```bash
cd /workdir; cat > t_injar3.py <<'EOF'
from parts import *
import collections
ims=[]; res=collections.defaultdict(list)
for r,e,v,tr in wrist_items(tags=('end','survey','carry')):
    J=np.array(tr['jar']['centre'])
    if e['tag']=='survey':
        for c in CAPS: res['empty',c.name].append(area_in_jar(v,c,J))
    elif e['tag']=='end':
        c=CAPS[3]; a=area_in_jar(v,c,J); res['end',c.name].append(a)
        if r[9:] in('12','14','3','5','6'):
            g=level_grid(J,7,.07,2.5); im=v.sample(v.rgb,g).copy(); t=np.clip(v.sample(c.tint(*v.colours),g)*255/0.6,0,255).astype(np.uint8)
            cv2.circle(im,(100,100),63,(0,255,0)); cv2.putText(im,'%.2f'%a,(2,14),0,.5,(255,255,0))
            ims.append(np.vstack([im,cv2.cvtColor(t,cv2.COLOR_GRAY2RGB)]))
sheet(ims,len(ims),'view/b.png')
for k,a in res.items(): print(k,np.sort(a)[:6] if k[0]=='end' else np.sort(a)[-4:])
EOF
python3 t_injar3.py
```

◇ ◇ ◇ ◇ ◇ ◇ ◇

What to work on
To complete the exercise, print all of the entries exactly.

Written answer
```bash
cd /workdir; cat > t_injar3.py <<'EOF'
from parts import *
import collections
ims=[]; res=collections.defaultdict(list)
for r,e,v,tr in wrist_items(tags=('end','survey','carry')):
    J=np.array(tr['jar']['centre'])
    if e['tag']=='survey':
        for c in CAPS: res['empty',c.name].append(area_in_jar(v,c,J))
    elif e['tag']=='end':
        c=CAPS[3]; a=area_in_jar(v,c,J); res['end',c.name].append(a)
        if r[9:] in('12','14','3','5','6'):
            g=level_grid(J,7,.07,2.5); im=v.sample(v.rgb,g).copy(); t=np.clip(v.sample(c.tint(*v.colours),g)*255/0.6,0,255).astype(np.uint8)
            cv2.circle(im,(100,100),63,(0,255,0)); cv2.putText(im,'%.2f'%a,(2,14),0,.5,(255,255,0))
            ims.append(np.vstack([im,cv2.cvtColor(t,cv2.COLOR_GRAY2RGB)]))
sheet(ims,len(ims),'view/b.png')
for k,a in res.items(): print(k,np.sort(a)[:6] if k[0]=='end' else np.sort(a)[-4:])
EOF
python3 t_injar3.py
```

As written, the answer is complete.